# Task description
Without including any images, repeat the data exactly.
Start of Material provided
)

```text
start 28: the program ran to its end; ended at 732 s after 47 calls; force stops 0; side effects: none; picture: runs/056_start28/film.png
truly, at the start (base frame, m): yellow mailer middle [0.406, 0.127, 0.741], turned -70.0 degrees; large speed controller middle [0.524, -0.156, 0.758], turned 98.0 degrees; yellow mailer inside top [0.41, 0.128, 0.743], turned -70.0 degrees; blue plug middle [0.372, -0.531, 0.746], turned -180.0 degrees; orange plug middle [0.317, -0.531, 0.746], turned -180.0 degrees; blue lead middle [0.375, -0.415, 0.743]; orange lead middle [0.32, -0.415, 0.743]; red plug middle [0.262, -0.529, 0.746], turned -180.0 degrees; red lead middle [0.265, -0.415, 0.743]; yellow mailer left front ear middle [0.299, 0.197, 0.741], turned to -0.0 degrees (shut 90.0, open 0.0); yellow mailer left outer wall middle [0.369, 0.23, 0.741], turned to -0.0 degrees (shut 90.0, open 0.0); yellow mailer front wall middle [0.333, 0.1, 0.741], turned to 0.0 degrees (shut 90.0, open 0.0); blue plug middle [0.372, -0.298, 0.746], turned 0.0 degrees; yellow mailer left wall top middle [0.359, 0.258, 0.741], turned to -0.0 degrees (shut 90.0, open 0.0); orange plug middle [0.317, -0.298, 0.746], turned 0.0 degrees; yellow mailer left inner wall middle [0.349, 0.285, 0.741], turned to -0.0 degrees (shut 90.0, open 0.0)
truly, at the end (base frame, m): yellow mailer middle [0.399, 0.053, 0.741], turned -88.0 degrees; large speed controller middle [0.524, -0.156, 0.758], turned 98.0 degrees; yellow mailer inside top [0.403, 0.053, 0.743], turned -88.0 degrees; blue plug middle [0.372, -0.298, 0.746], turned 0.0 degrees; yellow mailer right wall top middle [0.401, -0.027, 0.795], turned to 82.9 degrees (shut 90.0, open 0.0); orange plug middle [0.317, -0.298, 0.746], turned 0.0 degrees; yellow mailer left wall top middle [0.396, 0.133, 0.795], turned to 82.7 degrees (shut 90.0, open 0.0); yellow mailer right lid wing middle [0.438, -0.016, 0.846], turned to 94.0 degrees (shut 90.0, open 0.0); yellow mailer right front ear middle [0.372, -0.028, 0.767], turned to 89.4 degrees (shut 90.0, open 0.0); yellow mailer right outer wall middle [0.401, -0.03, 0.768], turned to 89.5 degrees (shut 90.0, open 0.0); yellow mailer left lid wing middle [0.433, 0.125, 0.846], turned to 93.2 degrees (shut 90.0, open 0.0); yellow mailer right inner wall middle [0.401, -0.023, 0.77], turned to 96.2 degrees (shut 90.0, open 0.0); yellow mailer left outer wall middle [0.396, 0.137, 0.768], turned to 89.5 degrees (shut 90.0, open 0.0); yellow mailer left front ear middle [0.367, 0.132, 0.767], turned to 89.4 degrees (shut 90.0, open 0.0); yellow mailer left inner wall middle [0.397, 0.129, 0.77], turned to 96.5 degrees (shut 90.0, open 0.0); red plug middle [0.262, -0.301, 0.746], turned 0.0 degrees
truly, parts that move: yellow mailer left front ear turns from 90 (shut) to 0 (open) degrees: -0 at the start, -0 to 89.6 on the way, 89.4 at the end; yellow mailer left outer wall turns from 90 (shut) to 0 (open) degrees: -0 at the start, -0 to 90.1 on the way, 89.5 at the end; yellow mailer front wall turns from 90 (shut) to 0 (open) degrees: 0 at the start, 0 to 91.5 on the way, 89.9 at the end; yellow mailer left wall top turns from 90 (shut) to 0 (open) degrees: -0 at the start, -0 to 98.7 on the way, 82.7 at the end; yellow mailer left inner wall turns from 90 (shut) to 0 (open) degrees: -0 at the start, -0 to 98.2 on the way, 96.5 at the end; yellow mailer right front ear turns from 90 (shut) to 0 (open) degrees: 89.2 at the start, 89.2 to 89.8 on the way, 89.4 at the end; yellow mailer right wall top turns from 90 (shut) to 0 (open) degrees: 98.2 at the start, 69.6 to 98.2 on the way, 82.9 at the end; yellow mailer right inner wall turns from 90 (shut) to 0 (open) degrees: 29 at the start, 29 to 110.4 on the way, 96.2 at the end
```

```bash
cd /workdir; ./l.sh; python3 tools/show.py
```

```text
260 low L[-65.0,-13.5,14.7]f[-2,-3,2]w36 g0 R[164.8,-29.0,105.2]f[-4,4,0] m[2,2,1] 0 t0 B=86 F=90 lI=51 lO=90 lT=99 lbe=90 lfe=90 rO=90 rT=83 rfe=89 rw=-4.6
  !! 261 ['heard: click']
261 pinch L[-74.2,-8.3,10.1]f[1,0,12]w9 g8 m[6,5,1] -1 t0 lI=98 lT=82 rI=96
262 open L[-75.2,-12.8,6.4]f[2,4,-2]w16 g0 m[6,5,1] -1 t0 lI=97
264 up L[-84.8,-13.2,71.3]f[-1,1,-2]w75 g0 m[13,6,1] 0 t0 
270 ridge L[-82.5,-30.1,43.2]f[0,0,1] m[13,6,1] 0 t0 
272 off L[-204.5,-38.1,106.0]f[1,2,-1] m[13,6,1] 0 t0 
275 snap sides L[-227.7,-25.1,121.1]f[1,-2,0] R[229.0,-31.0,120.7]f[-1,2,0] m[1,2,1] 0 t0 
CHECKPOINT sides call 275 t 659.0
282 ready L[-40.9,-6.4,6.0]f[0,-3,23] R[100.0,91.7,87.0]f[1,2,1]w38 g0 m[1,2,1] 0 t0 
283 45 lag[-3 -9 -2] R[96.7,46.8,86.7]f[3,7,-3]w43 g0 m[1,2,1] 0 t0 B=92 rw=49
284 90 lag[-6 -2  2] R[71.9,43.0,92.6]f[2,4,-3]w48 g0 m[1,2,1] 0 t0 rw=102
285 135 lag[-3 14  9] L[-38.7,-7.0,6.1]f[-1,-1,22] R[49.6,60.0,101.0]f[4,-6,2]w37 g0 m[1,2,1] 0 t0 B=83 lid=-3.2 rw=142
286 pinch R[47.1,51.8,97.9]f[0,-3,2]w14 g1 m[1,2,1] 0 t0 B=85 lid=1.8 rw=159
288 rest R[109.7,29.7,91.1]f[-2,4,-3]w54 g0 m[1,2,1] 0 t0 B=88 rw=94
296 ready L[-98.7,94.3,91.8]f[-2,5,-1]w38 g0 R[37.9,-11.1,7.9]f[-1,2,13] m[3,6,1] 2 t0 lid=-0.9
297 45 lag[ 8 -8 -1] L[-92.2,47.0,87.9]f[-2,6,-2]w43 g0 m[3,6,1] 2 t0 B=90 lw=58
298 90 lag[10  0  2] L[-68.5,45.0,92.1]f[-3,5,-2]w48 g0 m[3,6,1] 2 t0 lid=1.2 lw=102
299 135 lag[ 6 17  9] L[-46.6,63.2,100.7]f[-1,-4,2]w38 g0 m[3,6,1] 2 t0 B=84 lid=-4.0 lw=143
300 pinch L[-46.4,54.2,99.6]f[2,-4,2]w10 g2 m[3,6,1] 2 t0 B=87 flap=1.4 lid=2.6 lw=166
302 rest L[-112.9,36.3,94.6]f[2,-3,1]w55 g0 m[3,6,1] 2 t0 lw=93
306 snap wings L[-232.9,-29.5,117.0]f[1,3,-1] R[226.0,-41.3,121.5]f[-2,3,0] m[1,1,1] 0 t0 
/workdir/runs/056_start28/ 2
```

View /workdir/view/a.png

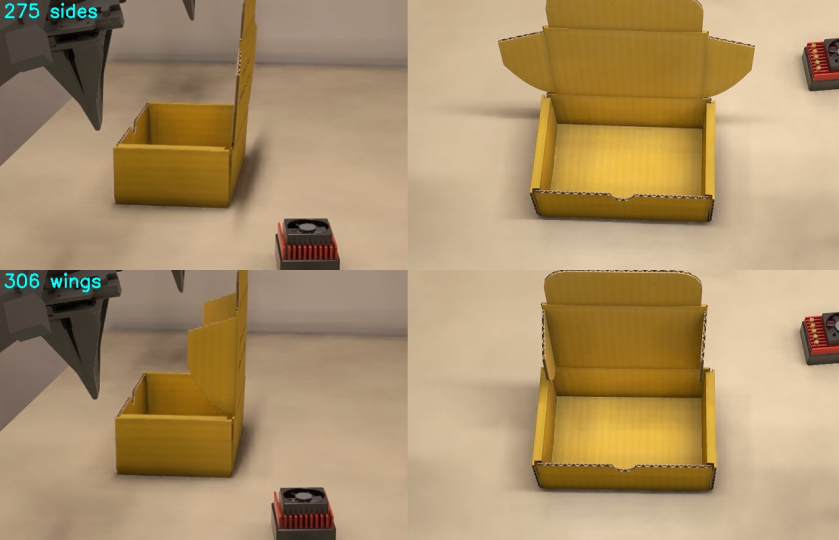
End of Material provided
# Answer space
)

```text
start 28: the program ran to its end; ended at 732 s after 47 calls; force stops 0; side effects: none; picture: runs/056_start28/film.png
truly, at the start (base frame, m): yellow mailer middle [0.406, 0.127, 0.741], turned -70.0 degrees; large speed controller middle [0.524, -0.156, 0.758], turned 98.0 degrees; yellow mailer inside top [0.41, 0.128, 0.743], turned -70.0 degrees; blue plug middle [0.372, -0.531, 0.746], turned -180.0 degrees; orange plug middle [0.317, -0.531, 0.746], turned -180.0 degrees; blue lead middle [0.375, -0.415, 0.743]; orange lead middle [0.32, -0.415, 0.743]; red plug middle [0.262, -0.529, 0.746], turned -180.0 degrees; red lead middle [0.265, -0.415, 0.743]; yellow mailer left front ear middle [0.299, 0.197, 0.741], turned to -0.0 degrees (shut 90.0, open 0.0); yellow mailer left outer wall middle [0.369, 0.23, 0.741], turned to -0.0 degrees (shut 90.0, open 0.0); yellow mailer front wall middle [0.333, 0.1, 0.741], turned to 0.0 degrees (shut 90.0, open 0.0); blue plug middle [0.372, -0.298, 0.746], turned 0.0 degrees; yellow mailer left wall top middle [0.359, 0.258, 0.741], turned to -0.0 degrees (shut 90.0, open 0.0); orange plug middle [0.317, -0.298, 0.746], turned 0.0 degrees; yellow mailer left inner wall middle [0.349, 0.285, 0.741], turned to -0.0 degrees (shut 90.0, open 0.0)
truly, at the end (base frame, m): yellow mailer middle [0.399, 0.053, 0.741], turned -88.0 degrees; large speed controller middle [0.524, -0.156, 0.758], turned 98.0 degrees; yellow mailer inside top [0.403, 0.053, 0.743], turned -88.0 degrees; blue plug middle [0.372, -0.298, 0.746], turned 0.0 degrees; yellow mailer right wall top middle [0.401, -0.027, 0.795], turned to 82.9 degrees (shut 90.0, open 0.0); orange plug middle [0.317, -0.298, 0.746], turned 0.0 degrees; yellow mailer left wall top middle [0.396, 0.133, 0.795], turned to 82.7 degrees (shut 90.0, open 0.0); yellow mailer right lid wing middle [0.438, -0.016, 0.846], turned to 94.0 degrees (shut 90.0, open 0.0); yellow mailer right front ear middle [0.372, -0.028, 0.767], turned to 89.4 degrees (shut 90.0, open 0.0); yellow mailer right outer wall middle [0.401, -0.03, 0.768], turned to 89.5 degrees (shut 90.0, open 0.0); yellow mailer left lid wing middle [0.433, 0.125, 0.846], turned to 93.2 degrees (shut 90.0, open 0.0); yellow mailer right inner wall middle [0.401, -0.023, 0.77], turned to 96.2 degrees (shut 90.0, open 0.0); yellow mailer left outer wall middle [0.396, 0.137, 0.768], turned to 89.5 degrees (shut 90.0, open 0.0); yellow mailer left front ear middle [0.367, 0.132, 0.767], turned to 89.4 degrees (shut 90.0, open 0.0); yellow mailer left inner wall middle [0.397, 0.129, 0.77], turned to 96.5 degrees (shut 90.0, open 0.0); red plug middle [0.262, -0.301, 0.746], turned 0.0 degrees
truly, parts that move: yellow mailer left front ear turns from 90 (shut) to 0 (open) degrees: -0 at the start, -0 to 89.6 on the way, 89.4 at the end; yellow mailer left outer wall turns from 90 (shut) to 0 (open) degrees: -0 at the start, -0 to 90.1 on the way, 89.5 at the end; yellow mailer front wall turns from 90 (shut) to 0 (open) degrees: 0 at the start, 0 to 91.5 on the way, 89.9 at the end; yellow mailer left wall top turns from 90 (shut) to 0 (open) degrees: -0 at the start, -0 to 98.7 on the way, 82.7 at the end; yellow mailer left inner wall turns from 90 (shut) to 0 (open) degrees: -0 at the start, -0 to 98.2 on the way, 96.5 at the end; yellow mailer right front ear turns from 90 (shut) to 0 (open) degrees: 89.2 at the start, 89.2 to 89.8 on the way, 89.4 at the end; yellow mailer right wall top turns from 90 (shut) to 0 (open) degrees: 98.2 at the start, 69.6 to 98.2 on the way, 82.9 at the end; yellow mailer right inner wall turns from 90 (shut) to 0 (open) degrees: 29 at the start, 29 to 110.4 on the way, 96.2 at the end
```

```bash
cd /workdir; ./l.sh; python3 tools/show.py
```

```text
260 low L[-65.0,-13.5,14.7]f[-2,-3,2]w36 g0 R[164.8,-29.0,105.2]f[-4,4,0] m[2,2,1] 0 t0 B=86 F=90 lI=51 lO=90 lT=99 lbe=90 lfe=90 rO=90 rT=83 rfe=89 rw=-4.6
  !! 261 ['heard: click']
261 pinch L[-74.2,-8.3,10.1]f[1,0,12]w9 g8 m[6,5,1] -1 t0 lI=98 lT=82 rI=96
262 open L[-75.2,-12.8,6.4]f[2,4,-2]w16 g0 m[6,5,1] -1 t0 lI=97
264 up L[-84.8,-13.2,71.3]f[-1,1,-2]w75 g0 m[13,6,1] 0 t0 
270 ridge L[-82.5,-30.1,43.2]f[0,0,1] m[13,6,1] 0 t0 
272 off L[-204.5,-38.1,106.0]f[1,2,-1] m[13,6,1] 0 t0 
275 snap sides L[-227.7,-25.1,121.1]f[1,-2,0] R[229.0,-31.0,120.7]f[-1,2,0] m[1,2,1] 0 t0 
CHECKPOINT sides call 275 t 659.0
282 ready L[-40.9,-6.4,6.0]f[0,-3,23] R[100.0,91.7,87.0]f[1,2,1]w38 g0 m[1,2,1] 0 t0 
283 45 lag[-3 -9 -2] R[96.7,46.8,86.7]f[3,7,-3]w43 g0 m[1,2,1] 0 t0 B=92 rw=49
284 90 lag[-6 -2  2] R[71.9,43.0,92.6]f[2,4,-3]w48 g0 m[1,2,1] 0 t0 rw=102
285 135 lag[-3 14  9] L[-38.7,-7.0,6.1]f[-1,-1,22] R[49.6,60.0,101.0]f[4,-6,2]w37 g0 m[1,2,1] 0 t0 B=83 lid=-3.2 rw=142
286 pinch R[47.1,51.8,97.9]f[0,-3,2]w14 g1 m[1,2,1] 0 t0 B=85 lid=1.8 rw=159
288 rest R[109.7,29.7,91.1]f[-2,4,-3]w54 g0 m[1,2,1] 0 t0 B=88 rw=94
296 ready L[-98.7,94.3,91.8]f[-2,5,-1]w38 g0 R[37.9,-11.1,7.9]f[-1,2,13] m[3,6,1] 2 t0 lid=-0.9
297 45 lag[ 8 -8 -1] L[-92.2,47.0,87.9]f[-2,6,-2]w43 g0 m[3,6,1] 2 t0 B=90 lw=58
298 90 lag[10  0  2] L[-68.5,45.0,92.1]f[-3,5,-2]w48 g0 m[3,6,1] 2 t0 lid=1.2 lw=102
299 135 lag[ 6 17  9] L[-46.6,63.2,100.7]f[-1,-4,2]w38 g0 m[3,6,1] 2 t0 B=84 lid=-4.0 lw=143
300 pinch L[-46.4,54.2,99.6]f[2,-4,2]w10 g2 m[3,6,1] 2 t0 B=87 flap=1.4 lid=2.6 lw=166
302 rest L[-112.9,36.3,94.6]f[2,-3,1]w55 g0 m[3,6,1] 2 t0 lw=93
306 snap wings L[-232.9,-29.5,117.0]f[1,3,-1] R[226.0,-41.3,121.5]f[-2,3,0] m[1,1,1] 0 t0 
/workdir/runs/056_start28/ 2
```

View /workdir/view/a.png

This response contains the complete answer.